146 A.D.2d 604 | N.Y. App. Div. | 1989
— In an action to, inter alia, impress a constructive trust upon a parcel of real property, the plaintiffs appeal, as limited by their brief, from so much of an order of the Supreme Court, Westchester County (Nastasi, J.), dated April 13, 1988, as granted that branch of the defendant’s motion which was to dismiss the complaint as time barred.
Ordered that the order is affirmed insofar as appealed from, with costs.

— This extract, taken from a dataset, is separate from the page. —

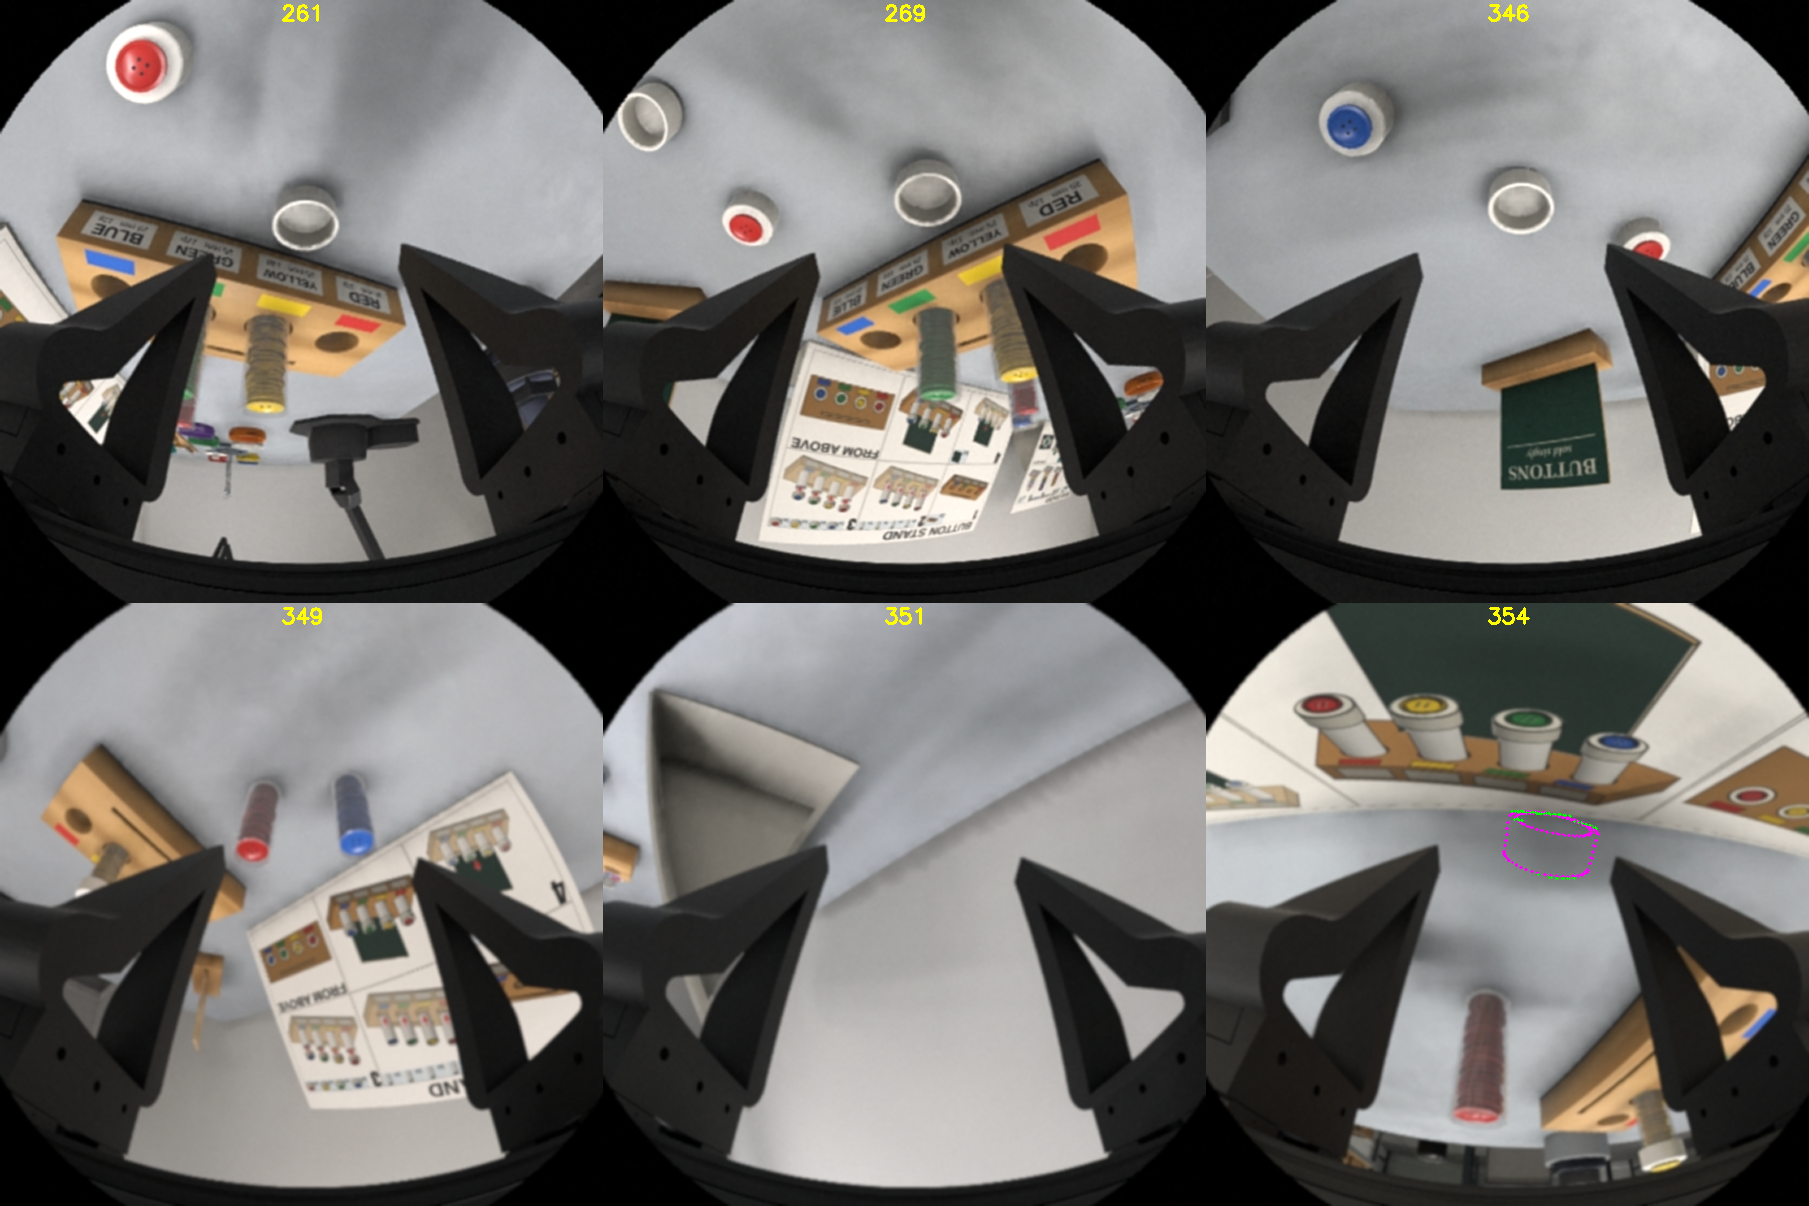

The plaintiffs allege that the defendant, their daughter-in-law, had encouraged them to retain her employer, an attorney, in connection with the purchase of the subject premises and that the defendant together with the attorney made fraudulent misrepresentations which induced the plaintiffs to take title to the premises in their own names and those of their son and the defendant. The property was purchased on January 23, 1983. Thereafter, in August 1983 the defendant separated from the plaintiffs’ son and, upon the plaintiffs’ demand, refused to reconvey her interest in the property to the plaintiffs.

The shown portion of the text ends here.